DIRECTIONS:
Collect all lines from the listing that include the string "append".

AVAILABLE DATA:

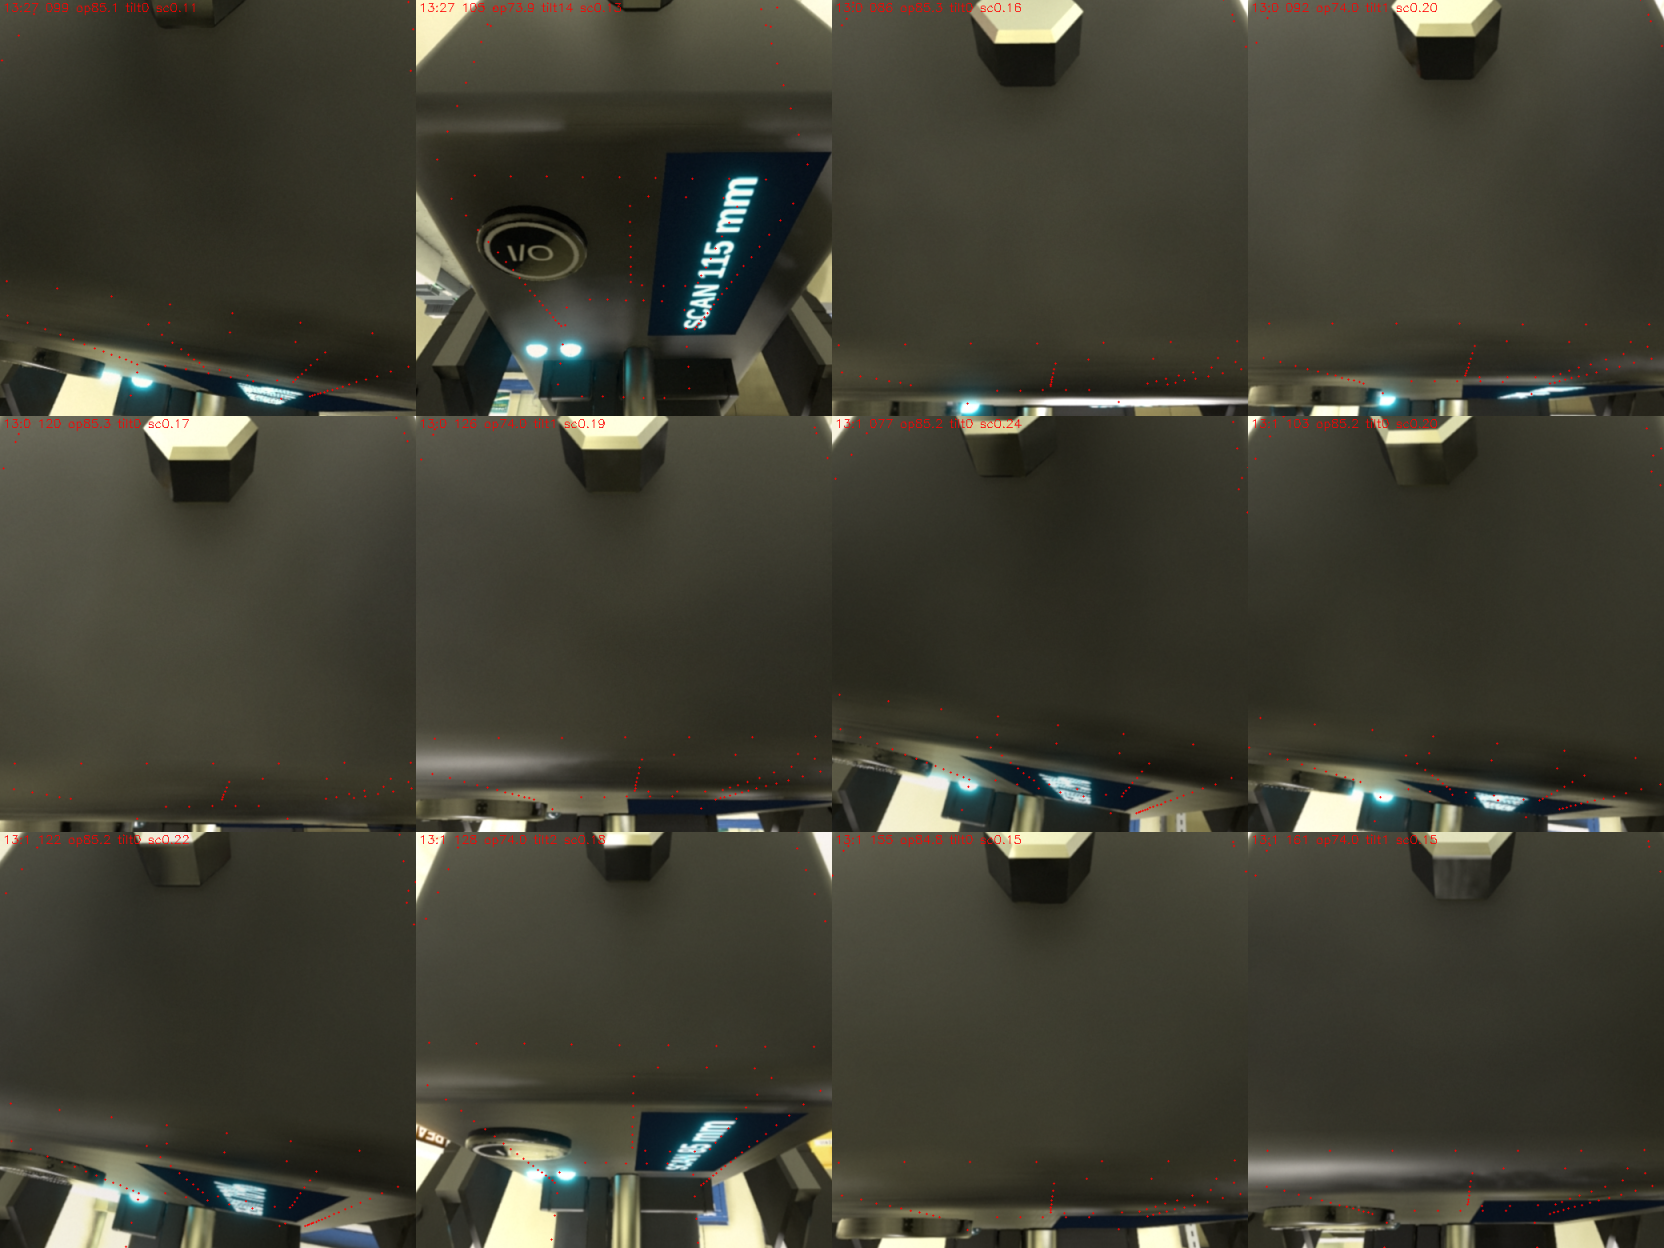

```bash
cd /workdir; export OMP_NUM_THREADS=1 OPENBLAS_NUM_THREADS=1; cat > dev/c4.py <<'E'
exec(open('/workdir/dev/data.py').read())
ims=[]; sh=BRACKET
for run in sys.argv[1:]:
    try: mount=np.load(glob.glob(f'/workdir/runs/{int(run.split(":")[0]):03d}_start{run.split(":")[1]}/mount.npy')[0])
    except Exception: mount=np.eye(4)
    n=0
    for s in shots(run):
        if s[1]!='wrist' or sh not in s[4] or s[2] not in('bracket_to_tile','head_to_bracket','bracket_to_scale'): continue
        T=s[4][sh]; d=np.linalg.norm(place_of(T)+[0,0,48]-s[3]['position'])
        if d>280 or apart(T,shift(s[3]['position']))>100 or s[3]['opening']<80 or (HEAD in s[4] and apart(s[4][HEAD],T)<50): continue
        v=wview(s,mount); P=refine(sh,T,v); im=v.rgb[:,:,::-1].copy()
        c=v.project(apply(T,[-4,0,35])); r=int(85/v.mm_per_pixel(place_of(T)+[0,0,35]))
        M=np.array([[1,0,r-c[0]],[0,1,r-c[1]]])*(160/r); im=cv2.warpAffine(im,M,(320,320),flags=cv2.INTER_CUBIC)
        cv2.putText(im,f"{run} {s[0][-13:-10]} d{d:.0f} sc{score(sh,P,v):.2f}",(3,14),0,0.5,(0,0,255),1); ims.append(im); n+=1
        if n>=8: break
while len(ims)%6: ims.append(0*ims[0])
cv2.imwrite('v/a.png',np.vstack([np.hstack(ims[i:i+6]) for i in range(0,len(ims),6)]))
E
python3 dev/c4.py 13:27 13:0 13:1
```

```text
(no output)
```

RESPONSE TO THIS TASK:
        cv2.putText(im,f"{run} {s[0][-13:-10]} d{d:.0f} sc{score(sh,P,v):.2f}",(3,14),0,0.5,(0,0,255),1); ims.append(im); n+=1
while len(ims)%6: ims.append(0*ims[0])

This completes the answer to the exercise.